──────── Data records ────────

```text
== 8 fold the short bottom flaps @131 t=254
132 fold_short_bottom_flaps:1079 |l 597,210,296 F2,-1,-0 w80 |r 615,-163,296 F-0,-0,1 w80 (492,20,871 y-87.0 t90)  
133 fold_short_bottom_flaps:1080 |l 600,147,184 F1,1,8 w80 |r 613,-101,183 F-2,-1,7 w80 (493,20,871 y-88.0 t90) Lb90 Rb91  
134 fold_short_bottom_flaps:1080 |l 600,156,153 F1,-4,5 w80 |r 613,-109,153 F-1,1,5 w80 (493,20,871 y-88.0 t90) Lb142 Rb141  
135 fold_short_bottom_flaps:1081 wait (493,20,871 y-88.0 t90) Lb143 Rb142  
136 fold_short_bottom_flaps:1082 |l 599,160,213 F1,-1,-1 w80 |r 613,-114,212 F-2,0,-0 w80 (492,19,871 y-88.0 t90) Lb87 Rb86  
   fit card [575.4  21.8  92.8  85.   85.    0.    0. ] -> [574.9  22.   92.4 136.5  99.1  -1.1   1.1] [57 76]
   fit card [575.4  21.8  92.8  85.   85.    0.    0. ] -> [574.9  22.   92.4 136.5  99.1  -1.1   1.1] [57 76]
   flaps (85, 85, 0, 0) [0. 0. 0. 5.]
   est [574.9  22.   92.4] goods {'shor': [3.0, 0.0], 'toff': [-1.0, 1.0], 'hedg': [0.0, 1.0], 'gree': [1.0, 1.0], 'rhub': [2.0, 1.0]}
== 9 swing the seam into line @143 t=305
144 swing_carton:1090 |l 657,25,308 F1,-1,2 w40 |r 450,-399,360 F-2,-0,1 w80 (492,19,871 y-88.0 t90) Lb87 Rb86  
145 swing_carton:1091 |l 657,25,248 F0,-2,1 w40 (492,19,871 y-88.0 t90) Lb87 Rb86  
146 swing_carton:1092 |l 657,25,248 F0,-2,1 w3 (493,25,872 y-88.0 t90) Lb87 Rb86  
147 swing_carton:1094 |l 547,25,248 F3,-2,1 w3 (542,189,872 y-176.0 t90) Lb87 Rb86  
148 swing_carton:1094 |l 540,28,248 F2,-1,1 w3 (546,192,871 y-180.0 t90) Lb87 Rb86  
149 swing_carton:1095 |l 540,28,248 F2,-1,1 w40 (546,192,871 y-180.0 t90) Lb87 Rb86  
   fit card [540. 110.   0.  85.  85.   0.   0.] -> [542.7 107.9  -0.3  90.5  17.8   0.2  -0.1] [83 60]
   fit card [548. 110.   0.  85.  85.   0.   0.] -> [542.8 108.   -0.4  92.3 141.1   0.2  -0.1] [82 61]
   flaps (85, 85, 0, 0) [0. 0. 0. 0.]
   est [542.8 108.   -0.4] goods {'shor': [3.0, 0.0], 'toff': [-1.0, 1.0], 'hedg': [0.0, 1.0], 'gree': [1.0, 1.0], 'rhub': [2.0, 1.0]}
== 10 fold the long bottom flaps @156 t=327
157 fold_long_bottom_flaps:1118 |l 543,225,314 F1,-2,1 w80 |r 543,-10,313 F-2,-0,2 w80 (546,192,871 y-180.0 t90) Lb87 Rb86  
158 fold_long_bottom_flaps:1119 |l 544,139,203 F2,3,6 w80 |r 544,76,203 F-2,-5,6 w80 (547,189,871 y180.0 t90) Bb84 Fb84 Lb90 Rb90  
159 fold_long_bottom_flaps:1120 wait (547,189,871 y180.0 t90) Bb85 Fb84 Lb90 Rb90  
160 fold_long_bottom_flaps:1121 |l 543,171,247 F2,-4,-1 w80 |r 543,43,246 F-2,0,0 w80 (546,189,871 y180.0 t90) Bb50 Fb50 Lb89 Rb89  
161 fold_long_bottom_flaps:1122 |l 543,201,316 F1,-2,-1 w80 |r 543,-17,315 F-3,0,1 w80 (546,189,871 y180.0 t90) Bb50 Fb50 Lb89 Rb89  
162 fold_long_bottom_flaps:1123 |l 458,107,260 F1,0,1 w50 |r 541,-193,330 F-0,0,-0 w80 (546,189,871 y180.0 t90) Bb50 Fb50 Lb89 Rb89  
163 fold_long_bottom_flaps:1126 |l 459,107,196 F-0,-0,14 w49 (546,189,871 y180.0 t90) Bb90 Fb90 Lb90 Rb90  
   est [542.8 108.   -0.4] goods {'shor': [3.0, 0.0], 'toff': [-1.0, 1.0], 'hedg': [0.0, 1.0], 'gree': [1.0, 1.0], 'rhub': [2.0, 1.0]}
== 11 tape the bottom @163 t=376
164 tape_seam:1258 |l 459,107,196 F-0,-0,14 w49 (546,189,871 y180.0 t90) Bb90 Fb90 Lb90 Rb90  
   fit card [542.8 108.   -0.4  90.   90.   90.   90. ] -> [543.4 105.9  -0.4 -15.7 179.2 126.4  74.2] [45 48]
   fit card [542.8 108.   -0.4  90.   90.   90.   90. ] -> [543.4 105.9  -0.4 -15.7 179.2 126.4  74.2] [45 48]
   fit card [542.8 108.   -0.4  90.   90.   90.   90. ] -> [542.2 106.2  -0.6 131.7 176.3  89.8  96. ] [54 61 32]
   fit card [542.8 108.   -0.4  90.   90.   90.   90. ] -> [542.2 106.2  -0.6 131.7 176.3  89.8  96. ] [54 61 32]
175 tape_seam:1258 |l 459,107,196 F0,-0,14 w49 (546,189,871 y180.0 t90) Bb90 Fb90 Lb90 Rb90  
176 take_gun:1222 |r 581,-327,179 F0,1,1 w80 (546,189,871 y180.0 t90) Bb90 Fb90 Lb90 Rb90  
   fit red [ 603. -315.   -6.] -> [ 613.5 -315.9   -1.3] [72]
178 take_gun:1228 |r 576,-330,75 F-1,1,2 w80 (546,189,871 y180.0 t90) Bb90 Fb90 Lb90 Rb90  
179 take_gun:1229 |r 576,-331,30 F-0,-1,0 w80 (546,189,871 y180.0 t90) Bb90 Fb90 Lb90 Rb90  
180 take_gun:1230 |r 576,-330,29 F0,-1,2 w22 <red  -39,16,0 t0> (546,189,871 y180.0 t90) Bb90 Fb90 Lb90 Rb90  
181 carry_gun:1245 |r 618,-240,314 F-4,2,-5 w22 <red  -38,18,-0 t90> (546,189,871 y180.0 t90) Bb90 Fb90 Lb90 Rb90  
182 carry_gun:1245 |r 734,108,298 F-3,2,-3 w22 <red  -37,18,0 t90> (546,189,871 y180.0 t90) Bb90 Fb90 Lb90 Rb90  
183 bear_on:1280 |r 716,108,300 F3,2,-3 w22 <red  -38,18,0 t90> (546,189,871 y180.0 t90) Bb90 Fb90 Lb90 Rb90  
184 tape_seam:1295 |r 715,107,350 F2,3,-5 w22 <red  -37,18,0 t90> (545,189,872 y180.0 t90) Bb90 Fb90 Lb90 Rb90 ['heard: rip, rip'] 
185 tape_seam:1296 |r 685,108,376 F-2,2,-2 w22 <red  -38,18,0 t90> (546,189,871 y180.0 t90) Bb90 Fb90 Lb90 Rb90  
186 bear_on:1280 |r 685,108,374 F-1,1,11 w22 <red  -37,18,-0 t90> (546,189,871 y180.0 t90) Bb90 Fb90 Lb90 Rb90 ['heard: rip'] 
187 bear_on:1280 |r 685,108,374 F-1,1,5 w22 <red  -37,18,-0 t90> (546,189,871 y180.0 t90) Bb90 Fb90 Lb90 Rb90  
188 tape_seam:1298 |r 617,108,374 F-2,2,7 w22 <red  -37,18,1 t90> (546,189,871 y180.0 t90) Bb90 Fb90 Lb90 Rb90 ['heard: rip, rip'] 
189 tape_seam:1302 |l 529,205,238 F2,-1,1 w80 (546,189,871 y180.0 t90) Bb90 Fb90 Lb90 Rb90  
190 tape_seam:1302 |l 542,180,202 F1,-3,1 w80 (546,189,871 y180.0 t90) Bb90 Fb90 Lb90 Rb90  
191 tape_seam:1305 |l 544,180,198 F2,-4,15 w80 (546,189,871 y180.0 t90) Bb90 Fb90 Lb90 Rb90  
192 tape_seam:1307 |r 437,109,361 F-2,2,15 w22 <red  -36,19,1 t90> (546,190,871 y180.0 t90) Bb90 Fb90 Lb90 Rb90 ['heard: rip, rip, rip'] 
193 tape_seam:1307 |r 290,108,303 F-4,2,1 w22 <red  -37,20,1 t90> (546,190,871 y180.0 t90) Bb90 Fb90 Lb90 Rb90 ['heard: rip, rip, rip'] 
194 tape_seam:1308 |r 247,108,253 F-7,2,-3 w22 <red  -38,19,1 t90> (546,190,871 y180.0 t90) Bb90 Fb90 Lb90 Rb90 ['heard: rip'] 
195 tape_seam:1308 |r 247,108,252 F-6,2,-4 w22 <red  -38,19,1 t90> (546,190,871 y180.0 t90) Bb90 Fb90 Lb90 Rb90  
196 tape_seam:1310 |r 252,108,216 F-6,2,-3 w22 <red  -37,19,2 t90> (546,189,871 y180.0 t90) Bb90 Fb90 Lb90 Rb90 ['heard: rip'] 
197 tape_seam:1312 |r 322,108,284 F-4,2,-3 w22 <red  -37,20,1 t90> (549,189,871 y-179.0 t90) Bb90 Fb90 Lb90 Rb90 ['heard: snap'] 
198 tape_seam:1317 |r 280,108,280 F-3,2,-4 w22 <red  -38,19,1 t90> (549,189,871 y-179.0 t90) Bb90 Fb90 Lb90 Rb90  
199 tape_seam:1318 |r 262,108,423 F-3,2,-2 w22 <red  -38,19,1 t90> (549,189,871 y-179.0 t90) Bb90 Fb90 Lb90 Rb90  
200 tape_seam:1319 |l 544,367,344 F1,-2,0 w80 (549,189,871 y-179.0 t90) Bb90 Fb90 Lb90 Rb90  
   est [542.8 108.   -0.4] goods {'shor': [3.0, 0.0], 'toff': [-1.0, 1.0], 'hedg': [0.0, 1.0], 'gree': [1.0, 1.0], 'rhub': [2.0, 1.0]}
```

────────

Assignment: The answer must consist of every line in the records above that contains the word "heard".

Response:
184 tape_seam:1295 |r 715,107,350 F2,3,-5 w22 <red  -37,18,0 t90> (545,189,872 y180.0 t90) Bb90 Fb90 Lb90 Rb90 ['heard: rip, rip'] 
186 bear_on:1280 |r 685,108,374 F-1,1,11 w22 <red  -37,18,-0 t90> (546,189,871 y180.0 t90) Bb90 Fb90 Lb90 Rb90 ['heard: rip'] 
188 tape_seam:1298 |r 617,108,374 F-2,2,7 w22 <red  -37,18,1 t90> (546,189,871 y180.0 t90) Bb90 Fb90 Lb90 Rb90 ['heard: rip, rip'] 
192 tape_seam:1307 |r 437,109,361 F-2,2,15 w22 <red  -36,19,1 t90> (546,190,871 y180.0 t90) Bb90 Fb90 Lb90 Rb90 ['heard: rip, rip, rip'] 
193 tape_seam:1307 |r 290,108,303 F-4,2,1 w22 <red  -37,20,1 t90> (546,190,871 y180.0 t90) Bb90 Fb90 Lb90 Rb90 ['heard: rip, rip, rip'] 
194 tape_seam:1308 |r 247,108,253 F-7,2,-3 w22 <red  -38,19,1 t90> (546,190,871 y180.0 t90) Bb90 Fb90 Lb90 Rb90 ['heard: rip'] 
196 tape_seam:1310 |r 252,108,216 F-6,2,-3 w22 <red  -37,19,2 t90> (546,189,871 y180.0 t90) Bb90 Fb90 Lb90 Rb90 ['heard: rip'] 
197 tape_seam:1312 |r 322,108,284 F-4,2,-3 w22 <red  -37,20,1 t90> (549,189,871 y-179.0 t90) Bb90 Fb90 Lb90 Rb90 ['heard: snap'] 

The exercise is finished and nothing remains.